Iranian group MEK coming off US terror list: Unrelenting campaign pays off

Members of Congress lauded the decision by Secretary Hillary Clinton to remove MEK from the State Department's terror list, saying the opposition group has become an important asset.

Hadi Mizban/AP
Members of the Mujahedeen-e-Khalq are seen at Liberty refugee camp in Baghdad, Iraq, earlier this month.

Secretary of State Hillary Rodham Clinton informed Congress Friday that she would remove a controversial Iranian opposition group from the US list of terrorist organizations, drawing to a close a dogged de-listing campaign by the group and its high-profile advocates that stretches back to the Bush administration.

The de-listing of the Mojahedin-e Khalq (MEK) was not unexpected, since Secretary Clinton was under court order to decide by Oct. 1 whether to remove the group from a list it had been on since 1997.

Clinton had said her decision would be guided in part by the group’s cooperation in relocating hundreds of its adherents from a refugee camp in Iraq, and in recent weeks the State Department had signaled that the relocation process was proceeding toward resolution.
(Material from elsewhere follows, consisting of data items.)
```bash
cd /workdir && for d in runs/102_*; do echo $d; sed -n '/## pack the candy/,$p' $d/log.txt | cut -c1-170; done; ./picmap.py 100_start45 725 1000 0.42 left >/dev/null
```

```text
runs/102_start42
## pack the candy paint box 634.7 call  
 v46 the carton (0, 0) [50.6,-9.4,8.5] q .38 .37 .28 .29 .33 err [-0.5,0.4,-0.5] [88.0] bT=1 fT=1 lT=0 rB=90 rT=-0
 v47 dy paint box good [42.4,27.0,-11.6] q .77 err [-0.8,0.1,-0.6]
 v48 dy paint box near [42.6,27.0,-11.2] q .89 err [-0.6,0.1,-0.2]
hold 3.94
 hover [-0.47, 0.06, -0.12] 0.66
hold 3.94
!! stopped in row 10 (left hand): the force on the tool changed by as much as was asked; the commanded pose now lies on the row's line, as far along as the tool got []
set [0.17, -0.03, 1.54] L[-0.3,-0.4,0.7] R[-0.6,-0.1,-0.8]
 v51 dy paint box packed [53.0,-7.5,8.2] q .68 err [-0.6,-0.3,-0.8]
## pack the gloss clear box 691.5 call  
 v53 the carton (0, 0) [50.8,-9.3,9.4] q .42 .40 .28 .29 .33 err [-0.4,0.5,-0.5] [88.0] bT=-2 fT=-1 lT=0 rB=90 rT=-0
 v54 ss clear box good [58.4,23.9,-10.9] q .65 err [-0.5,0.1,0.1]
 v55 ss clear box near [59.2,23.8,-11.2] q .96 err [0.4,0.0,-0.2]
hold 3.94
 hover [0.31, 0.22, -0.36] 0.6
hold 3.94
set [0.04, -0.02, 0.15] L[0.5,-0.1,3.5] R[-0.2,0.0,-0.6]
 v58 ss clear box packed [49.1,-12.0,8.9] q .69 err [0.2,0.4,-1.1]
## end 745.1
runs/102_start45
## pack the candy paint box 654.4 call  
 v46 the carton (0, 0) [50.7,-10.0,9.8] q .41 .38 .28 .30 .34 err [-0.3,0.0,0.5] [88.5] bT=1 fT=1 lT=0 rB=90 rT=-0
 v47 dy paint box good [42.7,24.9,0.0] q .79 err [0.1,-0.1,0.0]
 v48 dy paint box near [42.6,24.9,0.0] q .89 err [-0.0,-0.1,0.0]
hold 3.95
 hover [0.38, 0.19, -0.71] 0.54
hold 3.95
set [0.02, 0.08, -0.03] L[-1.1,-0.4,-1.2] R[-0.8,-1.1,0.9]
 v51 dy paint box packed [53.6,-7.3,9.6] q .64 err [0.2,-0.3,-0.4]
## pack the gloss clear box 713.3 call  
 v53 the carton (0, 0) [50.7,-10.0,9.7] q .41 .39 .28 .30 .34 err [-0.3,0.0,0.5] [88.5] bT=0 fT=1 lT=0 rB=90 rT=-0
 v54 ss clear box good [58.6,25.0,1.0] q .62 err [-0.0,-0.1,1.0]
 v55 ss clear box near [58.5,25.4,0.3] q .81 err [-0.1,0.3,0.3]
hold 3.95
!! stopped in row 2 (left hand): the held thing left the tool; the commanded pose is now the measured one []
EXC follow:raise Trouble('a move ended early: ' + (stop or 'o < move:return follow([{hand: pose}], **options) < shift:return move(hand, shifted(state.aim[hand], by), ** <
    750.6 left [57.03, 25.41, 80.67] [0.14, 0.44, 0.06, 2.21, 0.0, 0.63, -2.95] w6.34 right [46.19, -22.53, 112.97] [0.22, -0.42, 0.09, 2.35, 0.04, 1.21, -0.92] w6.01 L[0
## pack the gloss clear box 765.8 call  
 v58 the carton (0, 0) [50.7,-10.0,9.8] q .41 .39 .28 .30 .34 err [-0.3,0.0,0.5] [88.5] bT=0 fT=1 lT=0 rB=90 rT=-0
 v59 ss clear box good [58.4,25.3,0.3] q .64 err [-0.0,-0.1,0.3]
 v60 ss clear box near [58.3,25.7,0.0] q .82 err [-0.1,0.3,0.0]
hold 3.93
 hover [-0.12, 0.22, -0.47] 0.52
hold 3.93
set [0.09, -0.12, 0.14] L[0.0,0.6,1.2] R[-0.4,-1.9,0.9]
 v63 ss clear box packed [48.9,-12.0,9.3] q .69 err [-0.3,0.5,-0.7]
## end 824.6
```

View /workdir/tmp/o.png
Under President Bill Clinton the MEK was placed on the terrorist list for the killing of six Americans in Iran in the 1970s and for a botched attack against the Iranian mission to the United Nations in 1992. Some Republican foreign-policy hawks charged the Clinton administration with listing MEK as a terrorist group in an effort to curry favor with the Iranian regime, but the group’s efforts at winning de-listing from the George W. Bush administration were unsuccessful.

The unrelenting de-listing campaign that began under Bush intensified under President Obama, with a number of prominent former officials from the Bush administration, including former Attorney General Michael Mukasey, taking up the group’s cause. Some prominent Democrats and former heavyweights from the Obama administration, including a former national security adviser, James Jones, also lent their name to the group’s cause.

The MEK began as a leftist organization opposed to the rule of the shah, and it initially supported the Iranian revolution. But many of its followers fled to Iraq after suffering under the revolution’s repression, and the group then sided with Saddam Hussein in the Iran-Iraq war – a move that many Iranians have never forgiven.

The MEK has renounced violence and its members in the US insist that members and supporters inside Iran have been instrumental in providing useful and sometimes blockbuster information on the Iranian government’s covert activities, particularly its nuclear program.

Several members of Congress were quick to laud Clinton’s decision – and to portray the group as transformed from a onetime opponent to a vital asset for the US in its dealings with Iran.

“The MEK long ago renounced violence, and in recent years has been actively working with US intelligence agencies to get information on activities inside Iran,” said Rep. Ted Poe (R) of Texas in a statement. “Recently, we have seen that the real terrorists are the mullahs of Iran and the tiny tyrant in the desert, Mahmoud Ahmadinejad, not the freedom fighters hoping for a democratic Iran.”

His colleague, Rep. Dana Rohrabacher (R) of California, bemoaned the group’s original listing as “a misguided attempt by the Clinton administration to gain favor with the government in Tehran.” He characterized the MEK as “Iranians who desire a secular, peaceful, and democratic government. Nothing threatens the mullah dictatorship more,” he added, “than openness and transparency.”

Just how the MEK is viewed inside Iran remains the subject of debate. Members and some high-powered supporters echo Representative Poe’s characterization of them as “freedom fighters,” but other Iranian opposition groups that have formed in the US in recent years insist that the group is intensely disliked in Iran and widely distrusted.

The years-long removal under UN auspices of more than 3,000 MEK members from Camp Ashraf in Iraq is almost complete, with the goal of moving the Iranian refugees to third countries.